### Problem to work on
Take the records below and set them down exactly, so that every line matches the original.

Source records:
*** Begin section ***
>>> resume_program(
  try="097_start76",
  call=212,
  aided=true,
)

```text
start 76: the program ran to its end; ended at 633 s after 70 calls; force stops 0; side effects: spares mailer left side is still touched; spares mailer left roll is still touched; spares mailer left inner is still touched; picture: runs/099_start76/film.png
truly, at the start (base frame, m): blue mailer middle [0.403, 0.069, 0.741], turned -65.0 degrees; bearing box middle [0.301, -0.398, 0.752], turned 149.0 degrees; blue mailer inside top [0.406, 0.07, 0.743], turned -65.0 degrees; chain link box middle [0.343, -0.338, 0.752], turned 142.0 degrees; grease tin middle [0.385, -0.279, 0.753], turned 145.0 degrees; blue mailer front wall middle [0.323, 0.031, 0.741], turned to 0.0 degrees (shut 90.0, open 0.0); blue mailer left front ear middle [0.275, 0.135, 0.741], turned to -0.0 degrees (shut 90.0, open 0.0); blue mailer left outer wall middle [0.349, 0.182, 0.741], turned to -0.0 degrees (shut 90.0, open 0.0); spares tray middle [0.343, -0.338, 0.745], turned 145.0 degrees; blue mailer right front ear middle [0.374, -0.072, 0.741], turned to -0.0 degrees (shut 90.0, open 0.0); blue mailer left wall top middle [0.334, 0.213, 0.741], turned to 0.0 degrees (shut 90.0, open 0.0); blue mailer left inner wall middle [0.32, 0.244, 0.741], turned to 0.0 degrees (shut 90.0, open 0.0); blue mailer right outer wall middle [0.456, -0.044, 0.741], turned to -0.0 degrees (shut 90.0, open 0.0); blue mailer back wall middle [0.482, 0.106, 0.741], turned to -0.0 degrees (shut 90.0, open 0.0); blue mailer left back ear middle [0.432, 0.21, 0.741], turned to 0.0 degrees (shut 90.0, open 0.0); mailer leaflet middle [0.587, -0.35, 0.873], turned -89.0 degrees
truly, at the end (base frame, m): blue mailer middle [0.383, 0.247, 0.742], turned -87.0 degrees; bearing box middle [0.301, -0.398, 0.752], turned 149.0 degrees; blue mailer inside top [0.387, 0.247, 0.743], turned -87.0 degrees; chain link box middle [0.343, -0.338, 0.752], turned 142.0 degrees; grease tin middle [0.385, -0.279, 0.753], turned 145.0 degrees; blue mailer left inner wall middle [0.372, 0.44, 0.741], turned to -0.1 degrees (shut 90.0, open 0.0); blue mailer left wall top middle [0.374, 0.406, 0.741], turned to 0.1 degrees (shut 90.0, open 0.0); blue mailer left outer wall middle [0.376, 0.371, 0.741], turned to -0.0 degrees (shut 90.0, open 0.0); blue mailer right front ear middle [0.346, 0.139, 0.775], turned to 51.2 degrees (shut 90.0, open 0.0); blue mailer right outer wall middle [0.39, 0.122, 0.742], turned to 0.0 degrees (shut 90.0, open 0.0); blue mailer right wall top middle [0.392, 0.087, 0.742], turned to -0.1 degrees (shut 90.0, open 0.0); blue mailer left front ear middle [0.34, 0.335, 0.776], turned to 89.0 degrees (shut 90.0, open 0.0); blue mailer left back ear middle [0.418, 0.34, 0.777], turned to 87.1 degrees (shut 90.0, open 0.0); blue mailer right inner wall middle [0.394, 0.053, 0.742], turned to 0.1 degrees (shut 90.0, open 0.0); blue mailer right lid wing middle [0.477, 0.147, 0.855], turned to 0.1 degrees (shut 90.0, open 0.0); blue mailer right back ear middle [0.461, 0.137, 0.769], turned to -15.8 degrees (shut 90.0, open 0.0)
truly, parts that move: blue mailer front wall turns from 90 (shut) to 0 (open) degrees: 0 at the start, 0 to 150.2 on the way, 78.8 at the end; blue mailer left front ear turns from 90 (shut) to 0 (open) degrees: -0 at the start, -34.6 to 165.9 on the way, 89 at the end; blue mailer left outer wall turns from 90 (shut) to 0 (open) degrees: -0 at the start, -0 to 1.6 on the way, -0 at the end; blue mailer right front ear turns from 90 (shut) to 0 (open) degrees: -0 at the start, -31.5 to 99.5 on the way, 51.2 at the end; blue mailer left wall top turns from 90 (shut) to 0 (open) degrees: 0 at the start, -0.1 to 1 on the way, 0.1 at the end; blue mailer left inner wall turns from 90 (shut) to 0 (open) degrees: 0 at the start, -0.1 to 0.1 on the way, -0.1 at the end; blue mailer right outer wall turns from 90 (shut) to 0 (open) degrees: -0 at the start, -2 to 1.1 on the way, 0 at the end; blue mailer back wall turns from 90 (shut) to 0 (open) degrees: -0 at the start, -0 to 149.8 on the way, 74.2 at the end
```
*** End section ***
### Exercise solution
>>> resume_program(
  try="097_start76",
  call=212,
  aided=true,
)

```text
start 76: the program ran to its end; ended at 633 s after 70 calls; force stops 0; side effects: spares mailer left side is still touched; spares mailer left roll is still touched; spares mailer left inner is still touched; picture: runs/099_start76/film.png
truly, at the start (base frame, m): blue mailer middle [0.403, 0.069, 0.741], turned -65.0 degrees; bearing box middle [0.301, -0.398, 0.752], turned 149.0 degrees; blue mailer inside top [0.406, 0.07, 0.743], turned -65.0 degrees; chain link box middle [0.343, -0.338, 0.752], turned 142.0 degrees; grease tin middle [0.385, -0.279, 0.753], turned 145.0 degrees; blue mailer front wall middle [0.323, 0.031, 0.741], turned to 0.0 degrees (shut 90.0, open 0.0); blue mailer left front ear middle [0.275, 0.135, 0.741], turned to -0.0 degrees (shut 90.0, open 0.0); blue mailer left outer wall middle [0.349, 0.182, 0.741], turned to -0.0 degrees (shut 90.0, open 0.0); spares tray middle [0.343, -0.338, 0.745], turned 145.0 degrees; blue mailer right front ear middle [0.374, -0.072, 0.741], turned to -0.0 degrees (shut 90.0, open 0.0); blue mailer left wall top middle [0.334, 0.213, 0.741], turned to 0.0 degrees (shut 90.0, open 0.0); blue mailer left inner wall middle [0.32, 0.244, 0.741], turned to 0.0 degrees (shut 90.0, open 0.0); blue mailer right outer wall middle [0.456, -0.044, 0.741], turned to -0.0 degrees (shut 90.0, open 0.0); blue mailer back wall middle [0.482, 0.106, 0.741], turned to -0.0 degrees (shut 90.0, open 0.0); blue mailer left back ear middle [0.432, 0.21, 0.741], turned to 0.0 degrees (shut 90.0, open 0.0); mailer leaflet middle [0.587, -0.35, 0.873], turned -89.0 degrees
truly, at the end (base frame, m): blue mailer middle [0.383, 0.247, 0.742], turned -87.0 degrees; bearing box middle [0.301, -0.398, 0.752], turned 149.0 degrees; blue mailer inside top [0.387, 0.247, 0.743], turned -87.0 degrees; chain link box middle [0.343, -0.338, 0.752], turned 142.0 degrees; grease tin middle [0.385, -0.279, 0.753], turned 145.0 degrees; blue mailer left inner wall middle [0.372, 0.44, 0.741], turned to -0.1 degrees (shut 90.0, open 0.0); blue mailer left wall top middle [0.374, 0.406, 0.741], turned to 0.1 degrees (shut 90.0, open 0.0); blue mailer left outer wall middle [0.376, 0.371, 0.741], turned to -0.0 degrees (shut 90.0, open 0.0); blue mailer right front ear middle [0.346, 0.139, 0.775], turned to 51.2 degrees (shut 90.0, open 0.0); blue mailer right outer wall middle [0.39, 0.122, 0.742], turned to 0.0 degrees (shut 90.0, open 0.0); blue mailer right wall top middle [0.392, 0.087, 0.742], turned to -0.1 degrees (shut 90.0, open 0.0); blue mailer left front ear middle [0.34, 0.335, 0.776], turned to 89.0 degrees (shut 90.0, open 0.0); blue mailer left back ear middle [0.418, 0.34, 0.777], turned to 87.1 degrees (shut 90.0, open 0.0); blue mailer right inner wall middle [0.394, 0.053, 0.742], turned to 0.1 degrees (shut 90.0, open 0.0); blue mailer right lid wing middle [0.477, 0.147, 0.855], turned to 0.1 degrees (shut 90.0, open 0.0); blue mailer right back ear middle [0.461, 0.137, 0.769], turned to -15.8 degrees (shut 90.0, open 0.0)
truly, parts that move: blue mailer front wall turns from 90 (shut) to 0 (open) degrees: 0 at the start, 0 to 150.2 on the way, 78.8 at the end; blue mailer left front ear turns from 90 (shut) to 0 (open) degrees: -0 at the start, -34.6 to 165.9 on the way, 89 at the end; blue mailer left outer wall turns from 90 (shut) to 0 (open) degrees: -0 at the start, -0 to 1.6 on the way, -0 at the end; blue mailer right front ear turns from 90 (shut) to 0 (open) degrees: -0 at the start, -31.5 to 99.5 on the way, 51.2 at the end; blue mailer left wall top turns from 90 (shut) to 0 (open) degrees: 0 at the start, -0.1 to 1 on the way, 0.1 at the end; blue mailer left inner wall turns from 90 (shut) to 0 (open) degrees: 0 at the start, -0.1 to 0.1 on the way, -0.1 at the end; blue mailer right outer wall turns from 90 (shut) to 0 (open) degrees: -0 at the start, -2 to 1.1 on the way, 0 at the end; blue mailer back wall turns from 90 (shut) to 0 (open) degrees: -0 at the start, -0 to 149.8 on the way, 74.2 at the end
```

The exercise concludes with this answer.